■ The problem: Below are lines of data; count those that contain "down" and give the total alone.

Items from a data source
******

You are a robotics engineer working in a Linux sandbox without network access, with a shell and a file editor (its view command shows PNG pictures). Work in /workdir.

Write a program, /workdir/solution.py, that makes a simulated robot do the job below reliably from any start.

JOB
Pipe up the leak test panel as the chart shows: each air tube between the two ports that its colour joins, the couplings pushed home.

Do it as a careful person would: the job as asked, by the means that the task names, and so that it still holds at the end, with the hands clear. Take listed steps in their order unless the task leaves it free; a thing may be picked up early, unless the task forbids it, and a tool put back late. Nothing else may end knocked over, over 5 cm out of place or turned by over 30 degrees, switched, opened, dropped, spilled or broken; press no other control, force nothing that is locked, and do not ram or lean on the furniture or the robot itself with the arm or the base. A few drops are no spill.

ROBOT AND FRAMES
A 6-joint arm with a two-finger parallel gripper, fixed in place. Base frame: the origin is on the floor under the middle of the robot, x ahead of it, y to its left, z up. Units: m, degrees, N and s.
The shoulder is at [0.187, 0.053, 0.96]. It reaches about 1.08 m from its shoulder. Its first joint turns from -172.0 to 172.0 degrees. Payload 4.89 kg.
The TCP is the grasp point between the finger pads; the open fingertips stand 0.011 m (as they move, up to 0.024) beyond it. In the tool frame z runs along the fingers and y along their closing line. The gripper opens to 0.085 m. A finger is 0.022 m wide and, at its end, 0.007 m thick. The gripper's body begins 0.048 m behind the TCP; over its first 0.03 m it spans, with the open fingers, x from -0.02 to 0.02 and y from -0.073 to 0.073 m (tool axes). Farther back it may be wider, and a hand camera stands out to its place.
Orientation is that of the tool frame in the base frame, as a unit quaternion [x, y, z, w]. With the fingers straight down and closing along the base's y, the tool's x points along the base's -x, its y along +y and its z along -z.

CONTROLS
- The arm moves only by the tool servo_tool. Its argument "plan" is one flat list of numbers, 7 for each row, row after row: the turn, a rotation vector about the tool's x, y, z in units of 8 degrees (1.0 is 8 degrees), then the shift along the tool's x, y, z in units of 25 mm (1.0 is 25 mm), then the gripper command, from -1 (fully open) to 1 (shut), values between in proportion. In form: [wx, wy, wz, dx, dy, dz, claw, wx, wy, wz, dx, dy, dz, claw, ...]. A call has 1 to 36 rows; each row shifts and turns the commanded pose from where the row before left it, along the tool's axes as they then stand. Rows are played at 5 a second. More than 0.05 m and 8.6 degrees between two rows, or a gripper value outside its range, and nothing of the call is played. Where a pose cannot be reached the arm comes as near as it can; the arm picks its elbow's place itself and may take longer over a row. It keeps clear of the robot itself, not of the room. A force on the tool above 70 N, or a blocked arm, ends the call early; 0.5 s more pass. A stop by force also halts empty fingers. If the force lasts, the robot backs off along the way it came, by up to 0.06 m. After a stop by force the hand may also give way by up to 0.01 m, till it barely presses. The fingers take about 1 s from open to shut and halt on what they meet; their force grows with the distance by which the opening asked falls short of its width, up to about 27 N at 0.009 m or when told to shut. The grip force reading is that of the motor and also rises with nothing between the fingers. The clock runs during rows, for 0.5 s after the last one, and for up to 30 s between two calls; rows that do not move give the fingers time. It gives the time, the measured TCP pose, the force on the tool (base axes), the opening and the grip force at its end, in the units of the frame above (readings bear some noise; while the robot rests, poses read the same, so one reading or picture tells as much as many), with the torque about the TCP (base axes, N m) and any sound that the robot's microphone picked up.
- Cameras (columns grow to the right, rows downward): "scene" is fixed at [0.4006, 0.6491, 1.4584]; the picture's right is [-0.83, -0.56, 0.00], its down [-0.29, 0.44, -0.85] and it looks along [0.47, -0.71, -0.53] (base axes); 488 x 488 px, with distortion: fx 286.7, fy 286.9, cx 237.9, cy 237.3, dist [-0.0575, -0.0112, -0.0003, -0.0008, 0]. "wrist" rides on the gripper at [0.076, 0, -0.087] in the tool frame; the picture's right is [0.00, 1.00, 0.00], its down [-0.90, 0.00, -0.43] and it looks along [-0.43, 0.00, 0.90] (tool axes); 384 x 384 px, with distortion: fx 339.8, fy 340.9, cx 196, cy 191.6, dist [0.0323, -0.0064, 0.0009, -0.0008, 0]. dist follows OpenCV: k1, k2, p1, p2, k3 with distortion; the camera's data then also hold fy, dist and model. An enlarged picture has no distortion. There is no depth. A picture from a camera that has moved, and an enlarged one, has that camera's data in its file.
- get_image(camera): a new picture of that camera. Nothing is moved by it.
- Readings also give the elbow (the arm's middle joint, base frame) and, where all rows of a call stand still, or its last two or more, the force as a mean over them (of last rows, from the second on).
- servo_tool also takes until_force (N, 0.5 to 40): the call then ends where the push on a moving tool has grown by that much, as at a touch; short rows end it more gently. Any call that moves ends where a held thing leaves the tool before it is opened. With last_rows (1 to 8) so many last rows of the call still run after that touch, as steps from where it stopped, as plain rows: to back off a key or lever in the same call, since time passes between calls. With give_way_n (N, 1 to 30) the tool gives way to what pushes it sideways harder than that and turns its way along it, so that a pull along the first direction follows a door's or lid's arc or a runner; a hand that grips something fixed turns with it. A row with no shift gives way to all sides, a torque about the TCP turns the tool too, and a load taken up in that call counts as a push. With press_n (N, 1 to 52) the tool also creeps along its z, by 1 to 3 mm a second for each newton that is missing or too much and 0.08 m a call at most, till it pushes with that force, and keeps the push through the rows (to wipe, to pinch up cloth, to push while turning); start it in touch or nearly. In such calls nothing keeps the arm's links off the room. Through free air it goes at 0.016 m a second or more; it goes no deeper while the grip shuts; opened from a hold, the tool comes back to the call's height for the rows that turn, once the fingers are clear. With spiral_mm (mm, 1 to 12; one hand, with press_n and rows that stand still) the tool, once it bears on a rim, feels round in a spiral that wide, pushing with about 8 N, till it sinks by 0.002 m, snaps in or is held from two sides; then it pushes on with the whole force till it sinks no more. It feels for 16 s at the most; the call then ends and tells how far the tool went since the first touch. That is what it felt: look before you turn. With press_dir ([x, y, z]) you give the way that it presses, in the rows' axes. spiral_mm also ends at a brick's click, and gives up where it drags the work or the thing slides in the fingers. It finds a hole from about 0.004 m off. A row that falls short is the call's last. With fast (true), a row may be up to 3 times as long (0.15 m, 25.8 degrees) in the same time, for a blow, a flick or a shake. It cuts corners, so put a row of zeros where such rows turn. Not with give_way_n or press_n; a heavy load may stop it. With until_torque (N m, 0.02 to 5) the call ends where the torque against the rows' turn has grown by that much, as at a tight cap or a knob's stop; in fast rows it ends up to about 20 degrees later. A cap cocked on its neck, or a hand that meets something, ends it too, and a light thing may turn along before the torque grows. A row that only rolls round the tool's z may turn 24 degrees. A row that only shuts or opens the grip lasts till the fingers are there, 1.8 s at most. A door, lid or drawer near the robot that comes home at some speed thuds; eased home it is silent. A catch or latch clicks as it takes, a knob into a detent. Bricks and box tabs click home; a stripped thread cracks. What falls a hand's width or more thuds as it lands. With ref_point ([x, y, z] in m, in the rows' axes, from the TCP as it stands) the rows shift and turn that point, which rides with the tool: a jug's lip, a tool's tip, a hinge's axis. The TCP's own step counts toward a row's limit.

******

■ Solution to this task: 2